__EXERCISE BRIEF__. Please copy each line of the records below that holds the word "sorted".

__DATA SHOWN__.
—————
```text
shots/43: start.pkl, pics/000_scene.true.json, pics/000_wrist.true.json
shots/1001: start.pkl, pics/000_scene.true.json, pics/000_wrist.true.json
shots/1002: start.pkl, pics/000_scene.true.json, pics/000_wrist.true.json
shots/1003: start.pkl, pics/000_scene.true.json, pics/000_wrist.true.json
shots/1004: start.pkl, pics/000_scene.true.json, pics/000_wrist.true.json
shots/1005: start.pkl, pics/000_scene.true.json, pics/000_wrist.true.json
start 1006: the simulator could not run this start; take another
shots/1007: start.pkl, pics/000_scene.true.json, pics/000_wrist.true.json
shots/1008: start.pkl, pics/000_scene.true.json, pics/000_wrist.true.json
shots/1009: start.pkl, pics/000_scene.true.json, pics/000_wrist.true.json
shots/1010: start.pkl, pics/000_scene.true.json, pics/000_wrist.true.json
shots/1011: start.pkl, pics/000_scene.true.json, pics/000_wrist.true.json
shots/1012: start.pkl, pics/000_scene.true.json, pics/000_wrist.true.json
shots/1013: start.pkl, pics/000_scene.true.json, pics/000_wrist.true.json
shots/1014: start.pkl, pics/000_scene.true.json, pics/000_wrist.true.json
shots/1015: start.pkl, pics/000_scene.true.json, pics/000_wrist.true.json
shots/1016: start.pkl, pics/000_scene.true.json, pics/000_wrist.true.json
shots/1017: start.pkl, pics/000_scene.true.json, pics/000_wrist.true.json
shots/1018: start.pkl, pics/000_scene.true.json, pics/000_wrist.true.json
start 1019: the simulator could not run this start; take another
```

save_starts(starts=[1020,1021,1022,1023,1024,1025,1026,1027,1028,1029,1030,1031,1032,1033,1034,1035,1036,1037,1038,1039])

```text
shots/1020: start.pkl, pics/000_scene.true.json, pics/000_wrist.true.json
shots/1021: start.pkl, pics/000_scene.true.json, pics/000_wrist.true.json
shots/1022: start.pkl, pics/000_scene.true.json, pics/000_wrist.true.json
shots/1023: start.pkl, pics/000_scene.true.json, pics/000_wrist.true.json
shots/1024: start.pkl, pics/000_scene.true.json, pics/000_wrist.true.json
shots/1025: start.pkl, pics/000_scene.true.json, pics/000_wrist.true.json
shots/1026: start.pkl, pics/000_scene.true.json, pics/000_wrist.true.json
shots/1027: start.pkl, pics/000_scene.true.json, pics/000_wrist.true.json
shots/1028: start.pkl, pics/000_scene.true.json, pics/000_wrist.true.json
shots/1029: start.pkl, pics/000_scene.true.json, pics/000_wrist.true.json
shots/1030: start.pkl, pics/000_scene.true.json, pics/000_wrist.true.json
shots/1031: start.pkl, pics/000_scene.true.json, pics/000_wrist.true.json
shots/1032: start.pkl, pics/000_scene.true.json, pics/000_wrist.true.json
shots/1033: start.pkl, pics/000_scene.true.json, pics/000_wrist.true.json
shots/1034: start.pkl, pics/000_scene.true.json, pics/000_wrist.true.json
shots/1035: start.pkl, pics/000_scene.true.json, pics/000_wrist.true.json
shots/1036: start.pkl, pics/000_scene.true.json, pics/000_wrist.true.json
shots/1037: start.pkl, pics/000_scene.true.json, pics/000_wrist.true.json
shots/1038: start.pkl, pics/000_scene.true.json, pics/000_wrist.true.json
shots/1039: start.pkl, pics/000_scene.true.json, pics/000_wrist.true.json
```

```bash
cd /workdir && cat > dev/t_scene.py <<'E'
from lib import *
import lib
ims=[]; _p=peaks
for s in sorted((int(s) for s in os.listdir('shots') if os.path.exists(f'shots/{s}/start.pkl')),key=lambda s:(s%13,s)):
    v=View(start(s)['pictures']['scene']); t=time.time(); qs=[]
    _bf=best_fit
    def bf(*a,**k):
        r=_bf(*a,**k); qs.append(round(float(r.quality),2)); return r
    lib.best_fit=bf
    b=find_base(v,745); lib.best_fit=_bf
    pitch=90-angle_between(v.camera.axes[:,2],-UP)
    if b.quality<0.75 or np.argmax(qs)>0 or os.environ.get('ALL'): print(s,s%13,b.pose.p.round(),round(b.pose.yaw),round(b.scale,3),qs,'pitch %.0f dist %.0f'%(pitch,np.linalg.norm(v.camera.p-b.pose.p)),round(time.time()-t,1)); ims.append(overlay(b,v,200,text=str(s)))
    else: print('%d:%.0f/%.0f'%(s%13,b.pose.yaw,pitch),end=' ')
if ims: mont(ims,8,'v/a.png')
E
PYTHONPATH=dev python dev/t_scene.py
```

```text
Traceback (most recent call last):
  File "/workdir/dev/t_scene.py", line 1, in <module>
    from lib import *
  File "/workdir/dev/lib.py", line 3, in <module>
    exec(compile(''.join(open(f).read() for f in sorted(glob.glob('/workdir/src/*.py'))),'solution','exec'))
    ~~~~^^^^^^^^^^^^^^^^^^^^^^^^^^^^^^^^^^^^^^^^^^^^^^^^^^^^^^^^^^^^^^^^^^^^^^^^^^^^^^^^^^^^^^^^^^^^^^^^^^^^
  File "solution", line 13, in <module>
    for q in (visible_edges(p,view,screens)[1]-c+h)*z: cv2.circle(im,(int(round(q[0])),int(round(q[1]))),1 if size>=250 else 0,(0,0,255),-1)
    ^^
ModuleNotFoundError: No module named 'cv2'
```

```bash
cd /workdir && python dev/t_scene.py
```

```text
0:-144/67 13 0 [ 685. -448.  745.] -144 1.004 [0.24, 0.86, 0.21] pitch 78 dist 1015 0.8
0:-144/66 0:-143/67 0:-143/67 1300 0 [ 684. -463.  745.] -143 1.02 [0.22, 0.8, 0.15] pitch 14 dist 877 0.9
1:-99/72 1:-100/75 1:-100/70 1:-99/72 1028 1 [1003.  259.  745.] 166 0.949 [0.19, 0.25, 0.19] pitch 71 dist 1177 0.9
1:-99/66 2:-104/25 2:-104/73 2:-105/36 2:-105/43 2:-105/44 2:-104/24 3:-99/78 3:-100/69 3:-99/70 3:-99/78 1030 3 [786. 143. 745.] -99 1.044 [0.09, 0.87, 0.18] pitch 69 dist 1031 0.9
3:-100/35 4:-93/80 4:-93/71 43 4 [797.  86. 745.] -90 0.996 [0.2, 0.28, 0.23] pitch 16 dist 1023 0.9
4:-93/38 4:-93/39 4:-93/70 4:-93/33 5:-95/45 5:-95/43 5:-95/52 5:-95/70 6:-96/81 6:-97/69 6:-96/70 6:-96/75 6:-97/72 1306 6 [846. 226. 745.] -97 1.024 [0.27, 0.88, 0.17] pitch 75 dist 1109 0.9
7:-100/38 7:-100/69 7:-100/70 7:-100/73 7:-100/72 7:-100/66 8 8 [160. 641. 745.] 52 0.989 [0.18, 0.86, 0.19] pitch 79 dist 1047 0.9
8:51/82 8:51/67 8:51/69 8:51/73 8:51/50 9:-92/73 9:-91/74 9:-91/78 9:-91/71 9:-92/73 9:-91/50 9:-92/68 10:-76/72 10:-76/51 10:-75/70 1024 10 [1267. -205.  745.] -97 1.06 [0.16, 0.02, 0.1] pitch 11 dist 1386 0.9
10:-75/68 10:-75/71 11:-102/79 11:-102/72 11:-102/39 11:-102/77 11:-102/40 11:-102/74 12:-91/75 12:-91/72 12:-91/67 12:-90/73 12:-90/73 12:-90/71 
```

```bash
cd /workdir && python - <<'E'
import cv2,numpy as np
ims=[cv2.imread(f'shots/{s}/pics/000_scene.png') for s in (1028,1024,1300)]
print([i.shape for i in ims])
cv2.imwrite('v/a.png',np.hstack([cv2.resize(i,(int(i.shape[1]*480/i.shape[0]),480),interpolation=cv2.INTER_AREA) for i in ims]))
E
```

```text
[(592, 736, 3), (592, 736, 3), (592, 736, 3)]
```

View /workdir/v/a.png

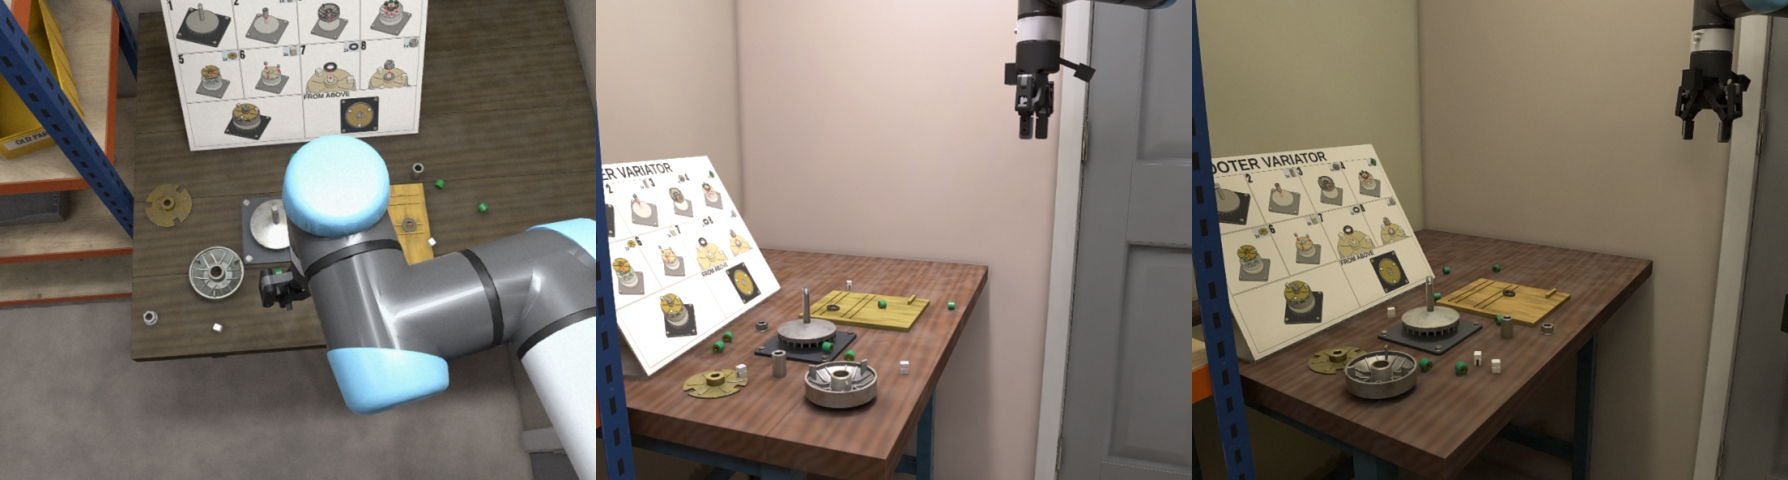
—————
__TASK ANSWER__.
for s in sorted((int(s) for s in os.listdir('shots') if os.path.exists(f'shots/{s}/start.pkl')),key=lambda s:(s%13,s)):
    exec(compile(''.join(open(f).read() for f in sorted(glob.glob('/workdir/src/*.py'))),'solution','exec'))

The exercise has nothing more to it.